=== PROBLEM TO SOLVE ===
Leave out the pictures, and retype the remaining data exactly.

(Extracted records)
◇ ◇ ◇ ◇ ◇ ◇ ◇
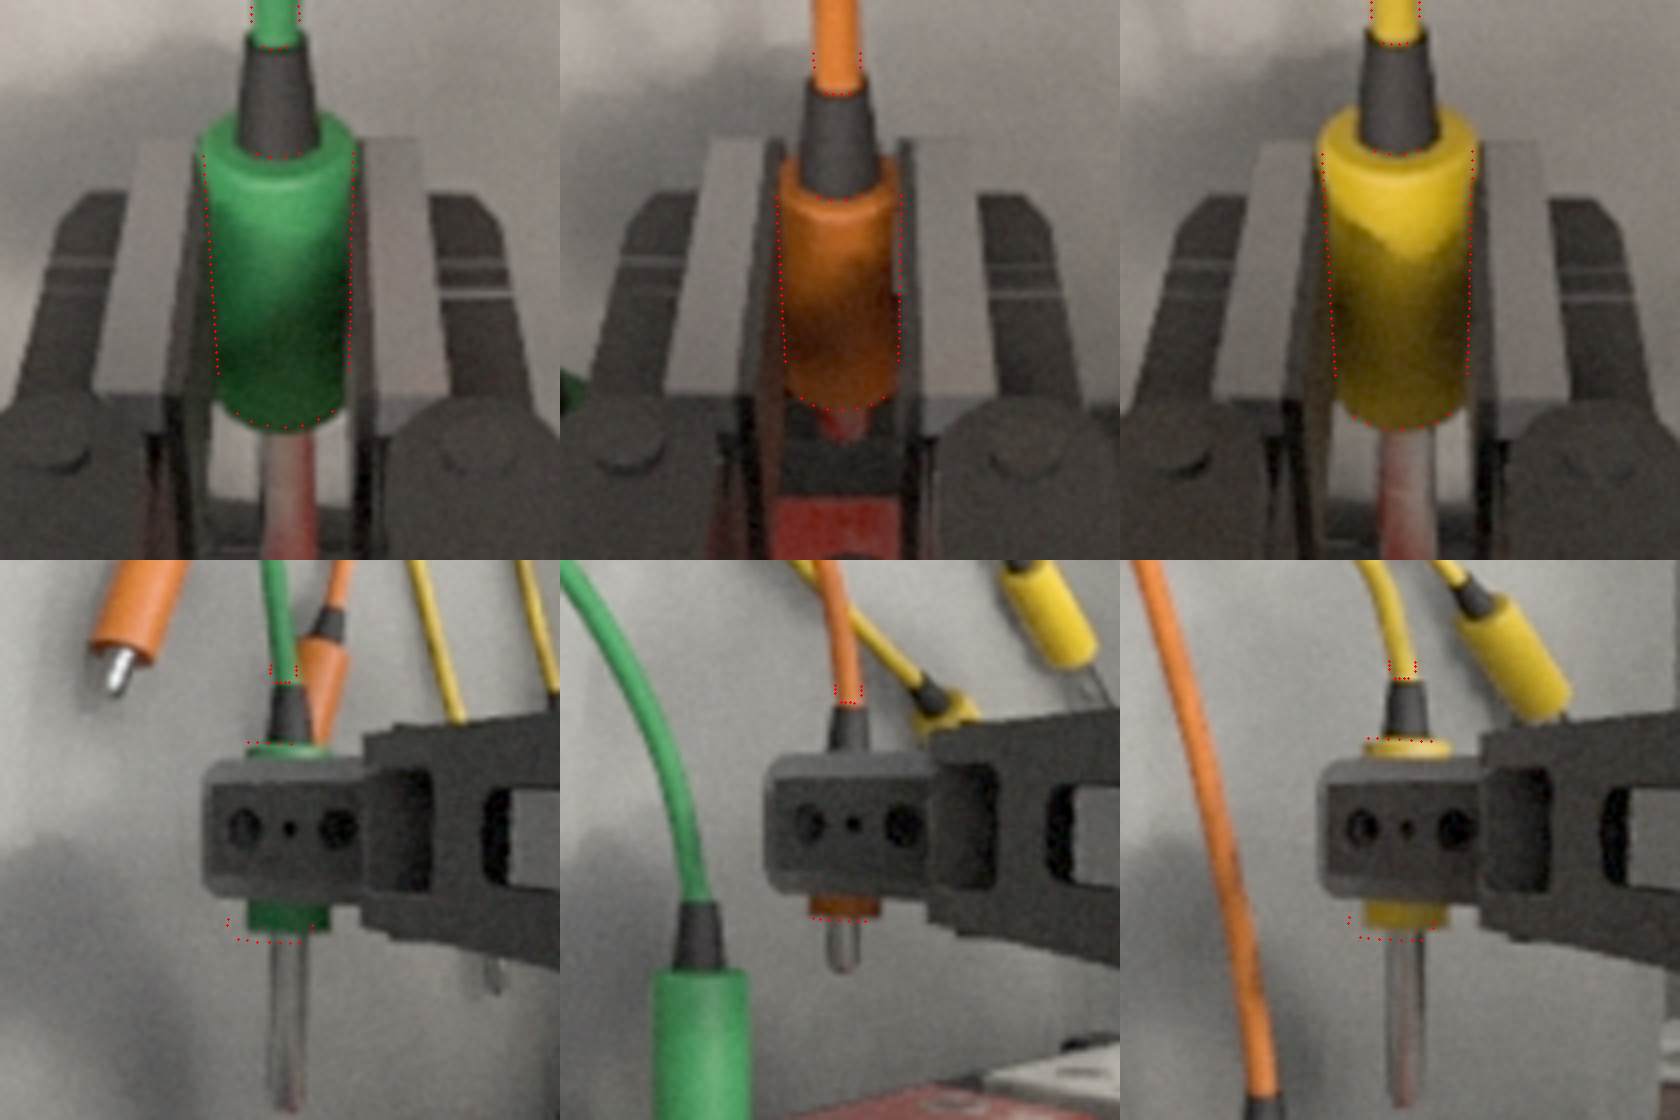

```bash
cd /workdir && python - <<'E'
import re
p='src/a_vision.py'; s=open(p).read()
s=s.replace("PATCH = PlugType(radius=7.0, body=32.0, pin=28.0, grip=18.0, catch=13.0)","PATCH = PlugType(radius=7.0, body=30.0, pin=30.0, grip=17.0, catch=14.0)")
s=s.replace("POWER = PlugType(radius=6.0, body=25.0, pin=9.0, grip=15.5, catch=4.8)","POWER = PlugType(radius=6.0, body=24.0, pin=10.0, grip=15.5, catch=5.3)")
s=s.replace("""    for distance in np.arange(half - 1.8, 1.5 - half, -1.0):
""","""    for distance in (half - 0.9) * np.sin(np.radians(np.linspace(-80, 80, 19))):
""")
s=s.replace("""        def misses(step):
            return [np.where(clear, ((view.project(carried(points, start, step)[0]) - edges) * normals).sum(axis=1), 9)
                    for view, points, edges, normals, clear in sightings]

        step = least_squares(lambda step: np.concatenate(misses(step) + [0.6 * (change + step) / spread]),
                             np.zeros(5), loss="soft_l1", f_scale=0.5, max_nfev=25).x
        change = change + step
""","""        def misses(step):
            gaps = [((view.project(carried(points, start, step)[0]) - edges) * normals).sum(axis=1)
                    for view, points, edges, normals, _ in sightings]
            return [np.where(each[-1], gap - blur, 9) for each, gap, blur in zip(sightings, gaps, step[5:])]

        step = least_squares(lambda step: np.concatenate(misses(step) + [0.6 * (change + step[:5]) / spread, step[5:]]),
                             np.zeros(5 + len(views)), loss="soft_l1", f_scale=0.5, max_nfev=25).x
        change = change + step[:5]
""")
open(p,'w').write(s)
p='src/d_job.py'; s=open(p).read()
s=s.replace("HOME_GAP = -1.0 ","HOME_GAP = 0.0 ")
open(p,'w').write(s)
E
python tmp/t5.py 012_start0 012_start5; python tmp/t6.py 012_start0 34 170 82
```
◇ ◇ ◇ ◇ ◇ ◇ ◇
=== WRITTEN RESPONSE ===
```bash
cd /workdir && python - <<'E'
import re
p='src/a_vision.py'; s=open(p).read()
s=s.replace("PATCH = PlugType(radius=7.0, body=32.0, pin=28.0, grip=18.0, catch=13.0)","PATCH = PlugType(radius=7.0, body=30.0, pin=30.0, grip=17.0, catch=14.0)")
s=s.replace("POWER = PlugType(radius=6.0, body=25.0, pin=9.0, grip=15.5, catch=4.8)","POWER = PlugType(radius=6.0, body=24.0, pin=10.0, grip=15.5, catch=5.3)")
s=s.replace("""    for distance in np.arange(half - 1.8, 1.5 - half, -1.0):
""","""    for distance in (half - 0.9) * np.sin(np.radians(np.linspace(-80, 80, 19))):
""")
s=s.replace("""        def misses(step):
            return [np.where(clear, ((view.project(carried(points, start, step)[0]) - edges) * normals).sum(axis=1), 9)
                    for view, points, edges, normals, clear in sightings]

        step = least_squares(lambda step: np.concatenate(misses(step) + [0.6 * (change + step) / spread]),
                             np.zeros(5), loss="soft_l1", f_scale=0.5, max_nfev=25).x
        change = change + step
""","""        def misses(step):
            gaps = [((view.project(carried(points, start, step)[0]) - edges) * normals).sum(axis=1)
                    for view, points, edges, normals, _ in sightings]
            return [np.where(each[-1], gap - blur, 9) for each, gap, blur in zip(sightings, gaps, step[5:])]

        step = least_squares(lambda step: np.concatenate(misses(step) + [0.6 * (change + step[:5]) / spread, step[5:]]),
                             np.zeros(5 + len(views)), loss="soft_l1", f_scale=0.5, max_nfev=25).x
        change = change + step[:5]
""")
open(p,'w').write(s)
p='src/d_job.py'; s=open(p).read()
s=s.replace("HOME_GAP = -1.0 ","HOME_GAP = 0.0 ")
open(p,'w').write(s)
E
python tmp/t5.py 012_start0 012_start5; python tmp/t6.py 012_start0 34 170 82
```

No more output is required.